In a huge blow to Mexico’s ailing economy, the peso plummeted for the fourth straight day, reaching values not seen since mid-2022.
This downturn follows the implementation of a new 25% tariff on imports from Mexico by US President Donald Trump.
The tariffs took effect on Tuesday, prompting concerns regarding the economic stability of Mexico, which relies heavily on trade with its northern neighbour.
Approximately 80% of Mexican exports are sent to the United States, making the country particularly vulnerable to changes in US trade policy.
As markets opened in Europe on Tuesday, the peso weakened almost 1%, trading at 20.85 to the dollar.
This shift has contributed to a surge in market volatility, with key indicators reaching their highest levels in nearly a month.
According to Reuters, economists and market analysts fear that a prolonged period of tariffs could plunge the Mexican economy deeper into a recession, compounding the existing challenges posed by external and internal pressures.
Response from Mexico’s government
Mexican President Claudia Sheinbaum said on Tuesday that there was no reason for US President Donald Trump’s 25% tariffs on Mexican imports and that her government will reply with tariff and non-tariff measures yet to be announced.
“There is no explanation, rationale, or justification for supporting this action, which will damage our people and nations… “No one wins with this decision,” Sheinbaum remarked during a press briefing this morning.
This represents a 22% depreciation of the peso since last April, a decided change in market view.
This drop, analysts say, can be attributed to increased fears over US trade policies and a continued period of change in domestic politics causing uncertainty within the market.
Mexico’s central bank is facing mounting pressure to ease policy further as soaring borrowing costs collide with sinking growth.
Uncertain future for Mexico
According to a recent poll released by the Central Bank, analysts in the private sector have revised their growth expectations down from a rather low 1% forecasted at the beginning of the year for Mexico´s economy to a mere 0.81%.
That revision highlights a growing belief that the tariffs are slowing the economy and intensifying the risk of an economic slowdown more broadly.
The peso’s moves have been modest compared to the magnitude of the tariffs, MUFG analyst Lee Hardman said to Reuters: “Price action indicates that the market is still betting on the notion that these tariff hikes will not remain in place indefinitely, containing the damage to trade and the economy.”
But he warned that if the tariffs are kept on for too long, the Mexican economy will probably slide into recession.
The peso, along with the Canadian dollar, which has suffered similar pressures, could lose another 5-10% if tariffs remain said Hardman.
The CAD has already dropped close to 4% since Trump’s election win.
Stock market reaction
Negative economic signs extend beyond the currency market.
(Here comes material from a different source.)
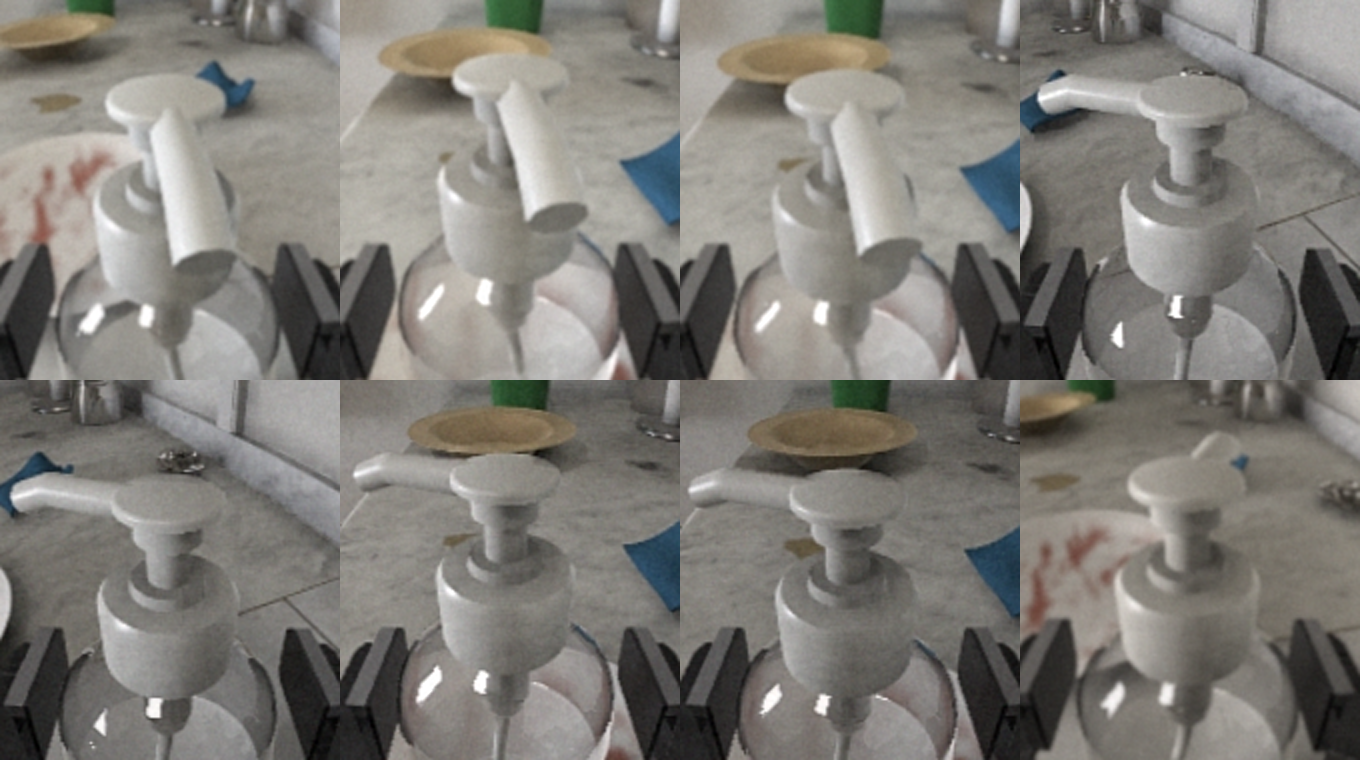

Mexican stock market. The Mexican peso (MXX) has fallen over 5% in recent weeks due to market concerns about the impact of tariffs.
Still, the market is 3% above where it was before Trump’s election in November, even with this slump.
Major Spanish banks like Santander (down 5%) and BBVA (down 5.8%), which do big business in Mexico, showed marked declines in stock performance today as well, an indication of how a weaker Mexican economy is rippling back to impact broader international markets.
Just last week, the plummeting value of the Mexican peso amid the economic fallout from the US new tariffs laid bare the vulnerability of Mexico’s trade-dependent economy.
And for a country where a large share of its exports are to US markets, it will be an uphill battle to stabilize its currency and protect against a recession.